Five Christian families in rural Pakistan have gone into hiding after death threats were made against an 18-year-old because of his alleged blasphemy against Islam.

A photo of Sonu Arshad, 18, was posted on a Facebook page attributed to a Pakistani TV channel (Photo: Facebook / God’s Love International)

Sonu Arshad, who lives in the remote village of Sukheki, 200 kilometres north of Lahore, belongs to one of the families – the only Christians in the village.

The families fled on Friday, 3 November, after a Facebook page purporting to be that of a local TV channel posted a photograph of the teenager and asked locals to “burn his church and give him the death penalty”.

There were rumours that a mob formed following the local Muslim community’s Friday prayers, but the chief of police in the nearby city of Daska told World Watch Monitor the situation was now “under control” and that a police case had been filed against the unidentified people who created the fake Facebook page.

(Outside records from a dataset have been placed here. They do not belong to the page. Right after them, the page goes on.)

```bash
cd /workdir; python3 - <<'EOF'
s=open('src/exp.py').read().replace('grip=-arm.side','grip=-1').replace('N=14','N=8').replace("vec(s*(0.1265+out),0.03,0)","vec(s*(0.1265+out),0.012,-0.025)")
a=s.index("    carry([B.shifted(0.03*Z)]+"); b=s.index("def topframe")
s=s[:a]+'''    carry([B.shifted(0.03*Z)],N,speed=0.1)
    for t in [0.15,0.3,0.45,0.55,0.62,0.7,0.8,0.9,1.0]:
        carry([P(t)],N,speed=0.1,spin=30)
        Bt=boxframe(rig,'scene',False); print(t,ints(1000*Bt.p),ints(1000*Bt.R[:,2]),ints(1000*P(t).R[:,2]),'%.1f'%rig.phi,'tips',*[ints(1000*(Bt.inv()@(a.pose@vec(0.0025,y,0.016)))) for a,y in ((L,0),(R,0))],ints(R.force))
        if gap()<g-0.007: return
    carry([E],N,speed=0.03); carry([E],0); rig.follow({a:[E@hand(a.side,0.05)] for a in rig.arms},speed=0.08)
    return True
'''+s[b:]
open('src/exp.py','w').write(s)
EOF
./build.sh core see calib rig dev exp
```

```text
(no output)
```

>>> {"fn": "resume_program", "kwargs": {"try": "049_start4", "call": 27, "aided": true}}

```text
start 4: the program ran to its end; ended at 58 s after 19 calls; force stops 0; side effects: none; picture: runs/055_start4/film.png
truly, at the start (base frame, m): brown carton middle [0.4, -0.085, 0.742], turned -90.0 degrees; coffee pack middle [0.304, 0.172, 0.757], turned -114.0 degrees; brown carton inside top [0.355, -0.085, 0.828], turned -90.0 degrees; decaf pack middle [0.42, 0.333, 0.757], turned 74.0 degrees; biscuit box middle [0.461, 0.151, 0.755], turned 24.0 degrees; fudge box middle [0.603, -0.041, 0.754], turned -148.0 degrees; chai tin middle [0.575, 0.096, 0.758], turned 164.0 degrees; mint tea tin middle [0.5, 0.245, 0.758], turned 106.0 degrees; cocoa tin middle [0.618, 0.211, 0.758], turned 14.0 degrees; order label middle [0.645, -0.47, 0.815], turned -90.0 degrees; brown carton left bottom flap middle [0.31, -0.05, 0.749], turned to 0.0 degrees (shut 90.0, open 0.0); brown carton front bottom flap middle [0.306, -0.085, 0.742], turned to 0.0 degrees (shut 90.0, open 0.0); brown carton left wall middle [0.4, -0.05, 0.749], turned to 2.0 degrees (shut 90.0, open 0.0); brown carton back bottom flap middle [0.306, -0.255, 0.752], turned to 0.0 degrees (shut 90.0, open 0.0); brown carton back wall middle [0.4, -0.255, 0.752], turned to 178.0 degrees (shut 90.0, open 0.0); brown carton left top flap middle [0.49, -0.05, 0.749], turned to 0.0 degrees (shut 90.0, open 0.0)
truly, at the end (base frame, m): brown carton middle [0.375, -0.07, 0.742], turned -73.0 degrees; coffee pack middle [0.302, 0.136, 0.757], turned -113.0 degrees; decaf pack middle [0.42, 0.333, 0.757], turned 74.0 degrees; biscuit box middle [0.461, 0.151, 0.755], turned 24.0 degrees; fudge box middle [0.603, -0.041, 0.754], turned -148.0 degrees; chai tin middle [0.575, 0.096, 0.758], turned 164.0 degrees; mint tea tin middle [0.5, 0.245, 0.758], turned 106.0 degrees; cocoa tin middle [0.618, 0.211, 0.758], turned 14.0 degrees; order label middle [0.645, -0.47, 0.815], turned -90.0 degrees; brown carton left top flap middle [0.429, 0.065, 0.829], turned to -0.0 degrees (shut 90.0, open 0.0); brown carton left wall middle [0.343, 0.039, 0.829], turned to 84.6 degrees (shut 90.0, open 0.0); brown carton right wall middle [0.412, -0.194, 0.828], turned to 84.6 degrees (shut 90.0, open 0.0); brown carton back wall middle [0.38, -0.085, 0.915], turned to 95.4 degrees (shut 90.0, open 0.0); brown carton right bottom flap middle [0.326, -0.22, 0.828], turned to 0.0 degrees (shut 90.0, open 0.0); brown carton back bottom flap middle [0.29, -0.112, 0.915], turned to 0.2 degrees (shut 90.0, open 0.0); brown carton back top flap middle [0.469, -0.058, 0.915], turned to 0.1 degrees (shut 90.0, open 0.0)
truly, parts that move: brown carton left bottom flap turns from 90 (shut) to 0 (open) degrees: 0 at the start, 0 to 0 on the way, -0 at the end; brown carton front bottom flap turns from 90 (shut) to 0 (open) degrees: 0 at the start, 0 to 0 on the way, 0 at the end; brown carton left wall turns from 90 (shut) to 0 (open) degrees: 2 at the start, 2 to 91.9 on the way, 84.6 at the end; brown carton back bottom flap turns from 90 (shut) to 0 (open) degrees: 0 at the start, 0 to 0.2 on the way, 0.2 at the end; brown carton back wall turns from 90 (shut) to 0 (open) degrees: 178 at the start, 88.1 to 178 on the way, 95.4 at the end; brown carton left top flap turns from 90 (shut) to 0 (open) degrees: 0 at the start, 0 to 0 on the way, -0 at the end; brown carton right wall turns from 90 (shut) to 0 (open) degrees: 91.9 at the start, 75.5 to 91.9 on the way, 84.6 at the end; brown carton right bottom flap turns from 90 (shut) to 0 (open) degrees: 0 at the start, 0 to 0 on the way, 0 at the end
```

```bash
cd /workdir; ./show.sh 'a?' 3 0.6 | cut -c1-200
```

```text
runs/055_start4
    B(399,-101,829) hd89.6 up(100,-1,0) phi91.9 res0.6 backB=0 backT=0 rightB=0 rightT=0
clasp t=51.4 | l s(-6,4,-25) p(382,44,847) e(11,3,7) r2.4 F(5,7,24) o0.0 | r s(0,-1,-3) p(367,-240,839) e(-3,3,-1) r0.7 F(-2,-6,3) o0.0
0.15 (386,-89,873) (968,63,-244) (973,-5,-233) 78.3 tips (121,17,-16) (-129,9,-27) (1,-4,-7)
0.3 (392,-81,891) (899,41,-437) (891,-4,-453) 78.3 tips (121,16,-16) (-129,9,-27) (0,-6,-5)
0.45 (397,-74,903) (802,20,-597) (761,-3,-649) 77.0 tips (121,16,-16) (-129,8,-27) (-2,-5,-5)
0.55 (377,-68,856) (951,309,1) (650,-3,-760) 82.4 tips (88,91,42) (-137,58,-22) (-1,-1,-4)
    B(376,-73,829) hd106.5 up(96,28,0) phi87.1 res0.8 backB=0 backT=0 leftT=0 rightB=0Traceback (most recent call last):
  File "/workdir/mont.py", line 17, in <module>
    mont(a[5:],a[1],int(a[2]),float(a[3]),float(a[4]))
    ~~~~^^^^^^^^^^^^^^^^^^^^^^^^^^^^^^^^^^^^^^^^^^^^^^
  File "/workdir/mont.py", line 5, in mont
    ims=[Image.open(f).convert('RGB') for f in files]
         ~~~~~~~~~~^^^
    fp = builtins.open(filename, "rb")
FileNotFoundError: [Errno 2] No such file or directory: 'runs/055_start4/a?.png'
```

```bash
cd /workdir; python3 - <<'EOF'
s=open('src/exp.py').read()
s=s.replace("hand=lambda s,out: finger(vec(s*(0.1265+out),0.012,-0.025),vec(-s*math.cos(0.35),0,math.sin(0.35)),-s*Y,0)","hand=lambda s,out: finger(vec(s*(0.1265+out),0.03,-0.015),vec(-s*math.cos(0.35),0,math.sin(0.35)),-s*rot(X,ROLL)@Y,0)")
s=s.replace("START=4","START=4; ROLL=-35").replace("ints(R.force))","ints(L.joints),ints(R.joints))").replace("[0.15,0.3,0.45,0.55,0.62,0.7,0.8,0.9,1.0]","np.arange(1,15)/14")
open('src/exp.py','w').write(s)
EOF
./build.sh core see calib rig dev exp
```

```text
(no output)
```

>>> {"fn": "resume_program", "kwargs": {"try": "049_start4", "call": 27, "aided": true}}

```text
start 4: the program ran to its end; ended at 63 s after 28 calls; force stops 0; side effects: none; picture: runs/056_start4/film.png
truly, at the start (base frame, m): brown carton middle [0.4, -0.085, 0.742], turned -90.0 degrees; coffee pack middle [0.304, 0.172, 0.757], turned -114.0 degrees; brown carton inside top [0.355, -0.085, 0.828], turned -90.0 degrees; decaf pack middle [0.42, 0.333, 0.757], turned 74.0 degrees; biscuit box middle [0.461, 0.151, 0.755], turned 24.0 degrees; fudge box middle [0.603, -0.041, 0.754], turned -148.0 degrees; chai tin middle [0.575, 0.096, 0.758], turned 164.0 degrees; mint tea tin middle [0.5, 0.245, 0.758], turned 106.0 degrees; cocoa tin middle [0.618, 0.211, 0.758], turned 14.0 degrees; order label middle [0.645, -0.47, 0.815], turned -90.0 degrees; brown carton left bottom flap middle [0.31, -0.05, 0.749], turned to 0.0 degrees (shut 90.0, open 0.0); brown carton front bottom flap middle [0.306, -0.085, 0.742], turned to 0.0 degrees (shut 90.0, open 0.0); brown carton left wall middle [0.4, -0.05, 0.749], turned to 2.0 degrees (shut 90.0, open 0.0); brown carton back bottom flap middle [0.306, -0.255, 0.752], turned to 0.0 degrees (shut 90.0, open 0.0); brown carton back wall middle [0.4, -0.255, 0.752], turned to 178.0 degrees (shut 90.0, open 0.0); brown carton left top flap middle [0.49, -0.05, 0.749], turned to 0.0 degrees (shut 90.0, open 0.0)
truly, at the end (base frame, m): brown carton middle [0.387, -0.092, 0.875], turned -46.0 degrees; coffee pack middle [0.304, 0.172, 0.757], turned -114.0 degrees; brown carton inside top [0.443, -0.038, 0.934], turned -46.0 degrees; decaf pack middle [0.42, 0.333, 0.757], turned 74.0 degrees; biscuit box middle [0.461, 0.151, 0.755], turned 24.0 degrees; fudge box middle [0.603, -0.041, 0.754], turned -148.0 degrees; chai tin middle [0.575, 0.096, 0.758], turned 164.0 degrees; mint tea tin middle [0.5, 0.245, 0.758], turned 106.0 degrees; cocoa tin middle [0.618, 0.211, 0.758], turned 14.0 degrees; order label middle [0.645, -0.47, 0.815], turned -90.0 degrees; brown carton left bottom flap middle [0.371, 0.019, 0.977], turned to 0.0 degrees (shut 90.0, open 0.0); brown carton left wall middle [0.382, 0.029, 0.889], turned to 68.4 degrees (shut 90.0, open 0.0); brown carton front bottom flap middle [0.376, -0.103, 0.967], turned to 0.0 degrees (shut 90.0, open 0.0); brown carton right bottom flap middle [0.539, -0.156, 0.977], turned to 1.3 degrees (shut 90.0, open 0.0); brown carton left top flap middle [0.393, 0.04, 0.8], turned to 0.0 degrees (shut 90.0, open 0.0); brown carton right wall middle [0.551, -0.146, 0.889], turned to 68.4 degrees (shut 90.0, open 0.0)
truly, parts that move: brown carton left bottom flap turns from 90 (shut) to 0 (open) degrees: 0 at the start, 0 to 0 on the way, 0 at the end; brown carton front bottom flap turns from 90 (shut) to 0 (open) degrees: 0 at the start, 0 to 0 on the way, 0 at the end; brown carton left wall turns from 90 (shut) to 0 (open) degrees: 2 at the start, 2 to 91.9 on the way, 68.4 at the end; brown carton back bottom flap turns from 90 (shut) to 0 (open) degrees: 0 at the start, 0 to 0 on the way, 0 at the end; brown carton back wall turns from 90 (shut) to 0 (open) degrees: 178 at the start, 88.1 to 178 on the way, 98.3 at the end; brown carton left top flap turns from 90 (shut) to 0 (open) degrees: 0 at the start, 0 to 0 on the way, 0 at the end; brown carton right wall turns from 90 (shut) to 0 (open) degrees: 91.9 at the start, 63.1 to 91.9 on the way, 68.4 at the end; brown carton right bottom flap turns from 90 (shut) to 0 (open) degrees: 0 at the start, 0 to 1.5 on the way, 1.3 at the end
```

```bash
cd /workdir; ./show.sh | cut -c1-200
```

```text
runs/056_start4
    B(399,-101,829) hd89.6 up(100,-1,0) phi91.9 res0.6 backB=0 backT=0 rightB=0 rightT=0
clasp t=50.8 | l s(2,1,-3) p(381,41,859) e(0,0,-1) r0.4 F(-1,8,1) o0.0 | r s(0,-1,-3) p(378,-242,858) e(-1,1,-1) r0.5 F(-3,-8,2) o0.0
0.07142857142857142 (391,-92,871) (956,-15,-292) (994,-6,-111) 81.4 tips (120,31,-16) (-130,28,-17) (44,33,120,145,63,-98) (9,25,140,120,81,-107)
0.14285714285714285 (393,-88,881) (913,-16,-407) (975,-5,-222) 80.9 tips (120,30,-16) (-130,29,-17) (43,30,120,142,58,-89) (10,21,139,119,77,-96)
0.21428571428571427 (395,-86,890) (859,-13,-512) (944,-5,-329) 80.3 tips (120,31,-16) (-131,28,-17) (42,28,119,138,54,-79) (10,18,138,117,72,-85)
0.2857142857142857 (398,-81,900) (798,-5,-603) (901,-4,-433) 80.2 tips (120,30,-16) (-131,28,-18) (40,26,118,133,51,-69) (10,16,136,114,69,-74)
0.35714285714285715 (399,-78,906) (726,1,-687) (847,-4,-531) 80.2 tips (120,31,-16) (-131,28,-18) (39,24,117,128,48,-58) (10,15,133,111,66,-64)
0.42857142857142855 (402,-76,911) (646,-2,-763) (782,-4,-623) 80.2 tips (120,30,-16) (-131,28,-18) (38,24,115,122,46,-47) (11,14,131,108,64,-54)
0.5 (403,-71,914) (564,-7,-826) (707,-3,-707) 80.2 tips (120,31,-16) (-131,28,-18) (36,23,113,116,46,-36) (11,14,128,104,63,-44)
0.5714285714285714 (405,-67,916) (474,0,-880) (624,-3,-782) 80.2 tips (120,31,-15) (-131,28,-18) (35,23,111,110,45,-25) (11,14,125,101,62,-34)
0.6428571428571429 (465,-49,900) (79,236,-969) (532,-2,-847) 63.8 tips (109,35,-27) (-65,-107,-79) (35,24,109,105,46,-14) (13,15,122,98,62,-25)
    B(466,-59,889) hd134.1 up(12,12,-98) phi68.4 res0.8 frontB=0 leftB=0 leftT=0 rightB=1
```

“There is no evidence that Arshad committed any crime,” Tahir Hussain said. “This is a fake campaign and the case has been forwarded to the Federal Investigation Agency to identify those who made this fake Facebook page.”

The TV channel, Madhani, has not commented or responded to the use of its logos, etc., which means that the case has not received much coverage in the mainstream Pakistani media, to the Christian community’s relief.

Local Christian councillor Naseer Ghulam said he had “no knowledge where the family has gone”.

“No-one knows the reason for accusing [Arshad] through this smear campaign,” he added.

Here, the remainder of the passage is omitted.